O que fortalece o movimento, na visão da professora, é a diversidade de interesses. Luci diz que participou, na década de 1980, do movimento das Diretas, que também refletia isso. Várias demandas pontuais, com diferentes grupos representados.

“Cada vez mais, eles tendem a construir propostas em comum para manter a união. Não vai ter pico de participação todo dia, mas isso não quer dizer que o movimento enfraqueceu. Na verdade, ele se enraizou e o debate está posto na sociedade”, enfatiza.

Sobre os atos de vandalismo contra bens público e privado, Luci diz que essa é uma discussão delicada. “O que a polícia fez com os manifestantes, semana passada, foi vandalismo. Atirar nas pessoas, perseguir como fizeram. O problema é que a mídia acaba sempre pegando uma ação mais radicalizada e transforma no total do movimento. Pode ser que tenha quem não saiba o que faz ali, mas a maioria sabe e a dimensão prova isso”, ressalta.

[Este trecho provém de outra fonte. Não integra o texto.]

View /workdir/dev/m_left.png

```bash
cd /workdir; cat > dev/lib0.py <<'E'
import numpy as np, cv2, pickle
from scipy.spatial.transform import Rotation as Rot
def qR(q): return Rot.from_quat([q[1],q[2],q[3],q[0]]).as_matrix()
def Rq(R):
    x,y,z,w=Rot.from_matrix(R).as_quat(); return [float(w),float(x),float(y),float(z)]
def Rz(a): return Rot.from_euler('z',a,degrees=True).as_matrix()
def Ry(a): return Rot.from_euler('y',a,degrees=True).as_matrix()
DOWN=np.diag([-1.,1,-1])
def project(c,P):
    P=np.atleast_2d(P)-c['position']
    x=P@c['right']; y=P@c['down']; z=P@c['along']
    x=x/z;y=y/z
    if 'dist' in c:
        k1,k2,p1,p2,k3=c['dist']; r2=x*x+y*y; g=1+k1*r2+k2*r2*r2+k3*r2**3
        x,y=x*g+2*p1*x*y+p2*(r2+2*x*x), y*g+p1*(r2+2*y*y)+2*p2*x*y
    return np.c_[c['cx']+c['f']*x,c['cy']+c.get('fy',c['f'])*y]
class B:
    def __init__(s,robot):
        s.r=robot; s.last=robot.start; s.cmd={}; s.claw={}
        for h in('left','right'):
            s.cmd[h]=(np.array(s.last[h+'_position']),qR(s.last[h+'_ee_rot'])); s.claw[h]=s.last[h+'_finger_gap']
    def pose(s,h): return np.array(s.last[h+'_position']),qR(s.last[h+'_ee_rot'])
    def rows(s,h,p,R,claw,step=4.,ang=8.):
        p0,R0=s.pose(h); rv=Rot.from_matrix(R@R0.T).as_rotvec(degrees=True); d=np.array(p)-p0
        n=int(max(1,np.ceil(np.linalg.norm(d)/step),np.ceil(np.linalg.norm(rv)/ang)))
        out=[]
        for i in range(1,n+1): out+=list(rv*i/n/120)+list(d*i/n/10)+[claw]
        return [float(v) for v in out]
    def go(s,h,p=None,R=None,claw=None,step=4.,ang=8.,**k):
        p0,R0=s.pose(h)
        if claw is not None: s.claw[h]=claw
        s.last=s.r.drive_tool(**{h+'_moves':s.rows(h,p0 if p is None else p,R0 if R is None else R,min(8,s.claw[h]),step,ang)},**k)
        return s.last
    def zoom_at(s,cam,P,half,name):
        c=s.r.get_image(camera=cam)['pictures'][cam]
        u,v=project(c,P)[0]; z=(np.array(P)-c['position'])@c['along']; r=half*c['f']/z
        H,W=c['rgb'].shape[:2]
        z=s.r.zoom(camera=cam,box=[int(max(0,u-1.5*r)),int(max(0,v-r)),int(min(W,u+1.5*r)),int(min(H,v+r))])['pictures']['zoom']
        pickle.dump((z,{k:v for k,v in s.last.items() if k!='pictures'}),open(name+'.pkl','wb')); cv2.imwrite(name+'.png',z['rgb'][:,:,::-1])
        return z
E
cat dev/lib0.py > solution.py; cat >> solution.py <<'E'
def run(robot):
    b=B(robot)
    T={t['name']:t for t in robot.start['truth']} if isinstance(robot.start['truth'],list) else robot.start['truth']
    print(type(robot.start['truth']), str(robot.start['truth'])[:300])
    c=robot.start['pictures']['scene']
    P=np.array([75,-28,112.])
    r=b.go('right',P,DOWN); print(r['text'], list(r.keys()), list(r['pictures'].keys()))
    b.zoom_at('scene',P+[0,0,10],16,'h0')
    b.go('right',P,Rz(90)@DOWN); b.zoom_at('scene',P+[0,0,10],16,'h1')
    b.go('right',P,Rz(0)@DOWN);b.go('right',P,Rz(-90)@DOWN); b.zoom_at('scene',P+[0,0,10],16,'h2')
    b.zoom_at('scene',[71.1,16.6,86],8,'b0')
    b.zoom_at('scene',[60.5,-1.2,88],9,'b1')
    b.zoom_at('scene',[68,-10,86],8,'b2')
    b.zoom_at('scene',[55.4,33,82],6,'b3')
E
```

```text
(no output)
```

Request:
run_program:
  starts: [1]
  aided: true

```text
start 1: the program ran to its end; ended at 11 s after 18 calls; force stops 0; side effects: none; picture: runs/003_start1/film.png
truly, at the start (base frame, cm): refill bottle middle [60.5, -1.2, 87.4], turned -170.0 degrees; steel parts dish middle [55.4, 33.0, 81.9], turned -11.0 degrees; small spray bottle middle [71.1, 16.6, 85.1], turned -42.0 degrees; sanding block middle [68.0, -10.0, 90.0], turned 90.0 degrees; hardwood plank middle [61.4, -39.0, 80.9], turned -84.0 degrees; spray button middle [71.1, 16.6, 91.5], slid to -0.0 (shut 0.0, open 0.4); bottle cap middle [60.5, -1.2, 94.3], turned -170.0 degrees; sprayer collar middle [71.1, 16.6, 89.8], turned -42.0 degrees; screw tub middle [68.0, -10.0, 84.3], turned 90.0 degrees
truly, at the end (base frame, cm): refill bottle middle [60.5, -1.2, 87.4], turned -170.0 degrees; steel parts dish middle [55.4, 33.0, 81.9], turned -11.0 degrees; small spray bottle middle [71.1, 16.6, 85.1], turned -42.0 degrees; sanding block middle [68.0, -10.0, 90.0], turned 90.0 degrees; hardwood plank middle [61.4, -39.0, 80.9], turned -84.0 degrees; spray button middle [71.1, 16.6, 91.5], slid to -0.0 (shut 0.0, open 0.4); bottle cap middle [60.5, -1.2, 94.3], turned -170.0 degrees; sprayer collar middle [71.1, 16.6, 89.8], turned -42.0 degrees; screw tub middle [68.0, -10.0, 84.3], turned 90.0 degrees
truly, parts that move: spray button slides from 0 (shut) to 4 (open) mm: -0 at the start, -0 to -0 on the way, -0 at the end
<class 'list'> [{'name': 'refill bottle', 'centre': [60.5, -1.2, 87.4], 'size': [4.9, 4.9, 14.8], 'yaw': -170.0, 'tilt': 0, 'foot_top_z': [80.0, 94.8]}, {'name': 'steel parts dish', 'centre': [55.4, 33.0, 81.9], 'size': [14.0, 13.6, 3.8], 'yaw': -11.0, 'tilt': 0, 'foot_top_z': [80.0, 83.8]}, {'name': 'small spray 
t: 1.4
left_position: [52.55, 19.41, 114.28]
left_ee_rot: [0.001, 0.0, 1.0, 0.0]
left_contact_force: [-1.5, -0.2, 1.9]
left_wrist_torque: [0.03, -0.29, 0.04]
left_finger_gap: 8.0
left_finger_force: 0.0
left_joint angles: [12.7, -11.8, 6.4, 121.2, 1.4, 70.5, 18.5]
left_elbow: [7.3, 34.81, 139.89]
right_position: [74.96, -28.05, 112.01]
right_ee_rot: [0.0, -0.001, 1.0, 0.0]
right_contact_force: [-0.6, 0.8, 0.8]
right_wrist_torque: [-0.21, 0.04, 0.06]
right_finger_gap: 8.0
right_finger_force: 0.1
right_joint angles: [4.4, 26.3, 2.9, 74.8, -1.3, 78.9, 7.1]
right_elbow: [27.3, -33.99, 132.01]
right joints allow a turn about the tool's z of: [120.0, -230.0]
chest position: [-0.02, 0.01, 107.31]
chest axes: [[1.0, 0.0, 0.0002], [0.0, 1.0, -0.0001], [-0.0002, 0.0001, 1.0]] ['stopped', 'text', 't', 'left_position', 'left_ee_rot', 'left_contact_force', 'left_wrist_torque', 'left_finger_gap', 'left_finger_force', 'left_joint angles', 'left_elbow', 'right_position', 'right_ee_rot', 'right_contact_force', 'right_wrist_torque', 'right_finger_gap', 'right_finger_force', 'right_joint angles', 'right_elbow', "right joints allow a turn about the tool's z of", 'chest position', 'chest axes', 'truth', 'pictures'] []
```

“Jovem não se vê representado”

A ocupação do Congresso Nacional, segunda-feira (17), e os protestos diante do Palácio do Governo de São Paulo e da Assembleia Legislativa, no Rio, evidenciam, segundo Luci, o descontentamento com o sistema político. “A juventude está descontente com os políticos e os partidos. Ela não se vê ou sente representada por eles. O que se discute é a negação dos partidos que estão no poder. Não é à toa que eles estão na rua. Parte desse público não consegue emprego, nem estágio. Muitos não terão carteira assinada. Em contrapartida, eles veem partidos ligados à corrupção, dinheiro sendo gasto em obras vitrines e pouco investimento em educação, saúde e lazer, por exemplo. É um despertamento geral”, explica.

A cientista social diz que houve revolução por meio das redes sociais, que contribuíram para espalhar o movimento no Brasil e Exterior. “Vivemos um momento interessante e contraditório. Parece com o período em que se fez o vídeo da guerra do Vietnã e as pessoas se deram conta das barbaridades dos soldados americanos. E a internet tem funcionado como espaço de contra-hegemonia da informação para alguns movimentos sociais. É uma comunicação alternativa. Isso é contraditório porque nunca vivemos uma situação de tanta vigilância.